He dejado mi mundo para entrar en otros mundos, porque mi mundo es la lengua, las palabras, los sonidos y los acentos, que nos permiten sentir, vivir, trasmitir experiencias y reflexionar. He pasado del español al italiano en Italia, al danés en Dinamarca y al inglés en mis interminables correrías y cada idioma ha sido una casa con su puerta y ventanas. Con sus paredes y su techo, con sus ecos y su alma.
En realidad, me he exiliado, viviendo en idiomas que no se hablan en el lugar donde vivo y he perseguido sombras y recuerdos, usando otros verbos para volver atrás y desenredar el sentido. Leo en francés, consulto temas en alemán, comprendo y leo fácilmente el portugués con toda su musicalidad. Leo poesía en sueco y en noruego, pero a la hora de escribir vuelvo a mi juventud, retomo la lengua de mis padres, que tampoco era su lengua y hablo en español, porque en español aprendí a pensar y a jugar.
A veces busco una palabra pasando de un universo a otro, a veces trato de seguir un estilo que he apreciado en otras lenguas, a veces me confundo y cambio rápidamente de realidad. Pasando de una casa a otra, entrado por la puerta y saliendo por la ventana. He percibido el tono que encierra cada palabra, como si el tono mismo tuviese un significado, como si la música misma de la palabra le diera un sentido y esa palabra la repito cientos de veces hasta que se me pega en la garganta y en la lengua, como algo que me pertenece y me hace más humano y más real.
Mi mundo está cargado de gramática, de reglas que hay que seguir para poder cambiar y huyo lentamente de las convenciones, de lo que por un motivo u otro considero tradicional y con los sonidos trato de tejer mi propia lengua dentro de la lengua para pensar y sentir una nueva realidad. Muchas veces pienso que no somos más que la suma de todas las palabras que conocemos, de todos sus secretos y matices y con todos sus usos y posibles significados. Pero también siento que en nosotros exista algo que no es parte del lenguaje y del cual todos partimos en una búsqueda ciega que no tiene destino ni final.
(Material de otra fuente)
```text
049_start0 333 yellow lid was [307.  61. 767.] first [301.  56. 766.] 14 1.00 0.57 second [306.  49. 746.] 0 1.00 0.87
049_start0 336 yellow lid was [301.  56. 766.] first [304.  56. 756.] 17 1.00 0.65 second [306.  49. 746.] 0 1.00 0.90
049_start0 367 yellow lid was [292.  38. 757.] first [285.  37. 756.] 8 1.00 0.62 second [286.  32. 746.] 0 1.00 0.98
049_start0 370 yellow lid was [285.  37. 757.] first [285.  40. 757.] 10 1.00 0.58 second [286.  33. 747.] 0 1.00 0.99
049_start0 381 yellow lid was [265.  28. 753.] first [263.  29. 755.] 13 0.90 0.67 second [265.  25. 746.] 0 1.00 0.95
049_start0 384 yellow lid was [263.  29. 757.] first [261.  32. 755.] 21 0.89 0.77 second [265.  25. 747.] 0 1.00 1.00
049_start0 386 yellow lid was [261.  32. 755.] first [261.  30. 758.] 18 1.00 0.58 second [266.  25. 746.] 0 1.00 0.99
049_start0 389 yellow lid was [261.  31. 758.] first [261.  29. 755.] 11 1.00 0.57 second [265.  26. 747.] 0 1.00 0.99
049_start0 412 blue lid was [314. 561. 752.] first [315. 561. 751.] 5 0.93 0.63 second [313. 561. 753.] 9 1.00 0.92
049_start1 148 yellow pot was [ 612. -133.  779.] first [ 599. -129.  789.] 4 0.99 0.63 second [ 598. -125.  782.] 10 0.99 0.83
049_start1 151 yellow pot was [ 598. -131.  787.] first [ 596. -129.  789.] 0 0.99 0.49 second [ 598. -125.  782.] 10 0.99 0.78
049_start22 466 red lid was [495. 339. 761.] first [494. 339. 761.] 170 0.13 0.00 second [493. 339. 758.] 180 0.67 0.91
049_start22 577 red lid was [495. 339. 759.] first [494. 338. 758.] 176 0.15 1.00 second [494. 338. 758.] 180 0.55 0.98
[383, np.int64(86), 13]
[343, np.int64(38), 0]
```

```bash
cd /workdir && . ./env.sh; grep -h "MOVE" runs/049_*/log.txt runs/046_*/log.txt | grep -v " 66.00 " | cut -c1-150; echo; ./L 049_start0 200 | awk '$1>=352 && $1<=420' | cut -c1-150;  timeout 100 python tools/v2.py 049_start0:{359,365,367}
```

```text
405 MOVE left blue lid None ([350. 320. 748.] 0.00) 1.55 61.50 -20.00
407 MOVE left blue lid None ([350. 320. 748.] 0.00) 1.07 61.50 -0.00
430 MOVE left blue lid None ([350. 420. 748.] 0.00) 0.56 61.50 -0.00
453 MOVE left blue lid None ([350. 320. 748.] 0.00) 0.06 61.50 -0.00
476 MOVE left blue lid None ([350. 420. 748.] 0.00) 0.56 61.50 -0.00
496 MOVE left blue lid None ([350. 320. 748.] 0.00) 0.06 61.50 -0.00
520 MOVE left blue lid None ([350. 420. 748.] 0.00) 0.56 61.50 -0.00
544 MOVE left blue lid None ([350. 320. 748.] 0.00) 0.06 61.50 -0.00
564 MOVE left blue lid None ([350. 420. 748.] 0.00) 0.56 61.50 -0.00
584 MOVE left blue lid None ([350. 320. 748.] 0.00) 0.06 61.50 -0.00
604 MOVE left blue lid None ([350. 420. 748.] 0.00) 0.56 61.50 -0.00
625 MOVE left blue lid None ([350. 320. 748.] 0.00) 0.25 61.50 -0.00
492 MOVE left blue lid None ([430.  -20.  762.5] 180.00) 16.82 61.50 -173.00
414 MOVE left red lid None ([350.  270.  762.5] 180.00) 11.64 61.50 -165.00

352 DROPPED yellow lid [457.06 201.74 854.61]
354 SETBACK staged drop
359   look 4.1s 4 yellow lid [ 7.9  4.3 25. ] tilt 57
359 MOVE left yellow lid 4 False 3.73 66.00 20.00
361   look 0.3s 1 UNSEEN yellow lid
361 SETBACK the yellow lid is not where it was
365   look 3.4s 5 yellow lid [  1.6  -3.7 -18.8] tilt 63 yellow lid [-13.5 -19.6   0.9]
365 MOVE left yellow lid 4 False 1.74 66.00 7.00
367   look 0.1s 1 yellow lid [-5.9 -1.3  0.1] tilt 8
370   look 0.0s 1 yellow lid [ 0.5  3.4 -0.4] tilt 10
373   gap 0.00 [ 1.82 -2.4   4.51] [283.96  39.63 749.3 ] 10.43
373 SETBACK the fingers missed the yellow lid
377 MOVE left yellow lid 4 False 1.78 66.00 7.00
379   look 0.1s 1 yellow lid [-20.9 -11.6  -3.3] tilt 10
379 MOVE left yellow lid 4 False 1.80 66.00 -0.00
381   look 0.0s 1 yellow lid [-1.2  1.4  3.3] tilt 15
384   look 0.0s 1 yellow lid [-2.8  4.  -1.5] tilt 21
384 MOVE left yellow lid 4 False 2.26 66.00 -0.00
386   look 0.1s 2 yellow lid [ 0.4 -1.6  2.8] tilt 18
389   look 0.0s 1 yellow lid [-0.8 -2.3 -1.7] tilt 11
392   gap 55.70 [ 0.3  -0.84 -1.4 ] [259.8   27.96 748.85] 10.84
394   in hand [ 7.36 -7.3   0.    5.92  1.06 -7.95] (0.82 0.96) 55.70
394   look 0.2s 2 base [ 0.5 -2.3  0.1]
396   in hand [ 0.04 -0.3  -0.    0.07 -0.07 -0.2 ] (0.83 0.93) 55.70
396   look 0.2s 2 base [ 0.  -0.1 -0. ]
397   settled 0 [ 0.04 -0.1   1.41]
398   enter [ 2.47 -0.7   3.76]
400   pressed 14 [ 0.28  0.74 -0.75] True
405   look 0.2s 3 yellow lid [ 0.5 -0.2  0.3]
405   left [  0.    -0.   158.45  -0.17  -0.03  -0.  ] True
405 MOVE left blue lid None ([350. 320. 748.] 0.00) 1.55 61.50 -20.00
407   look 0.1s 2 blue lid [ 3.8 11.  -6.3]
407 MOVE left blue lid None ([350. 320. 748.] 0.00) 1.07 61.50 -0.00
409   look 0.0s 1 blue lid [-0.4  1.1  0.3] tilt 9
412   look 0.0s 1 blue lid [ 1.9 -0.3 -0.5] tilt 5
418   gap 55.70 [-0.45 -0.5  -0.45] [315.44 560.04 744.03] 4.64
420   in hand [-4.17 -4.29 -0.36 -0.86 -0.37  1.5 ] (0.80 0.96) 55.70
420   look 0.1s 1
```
Estamos atrapados en la lengua y no podemos liberarnos, ya que todo lo que podamos imaginar y pensar estará determinado por ella y por eso la lengua es nuestra realidad, nuestro destino y nuestra prisión, que nos apega y separa del mundo, como si este fuese un reflejo de la primera o esta fuese un reflejo inexacto de todo lo que nos circunda y nos limita, como hace también la lengua, que nos da alas y no nos deja volar.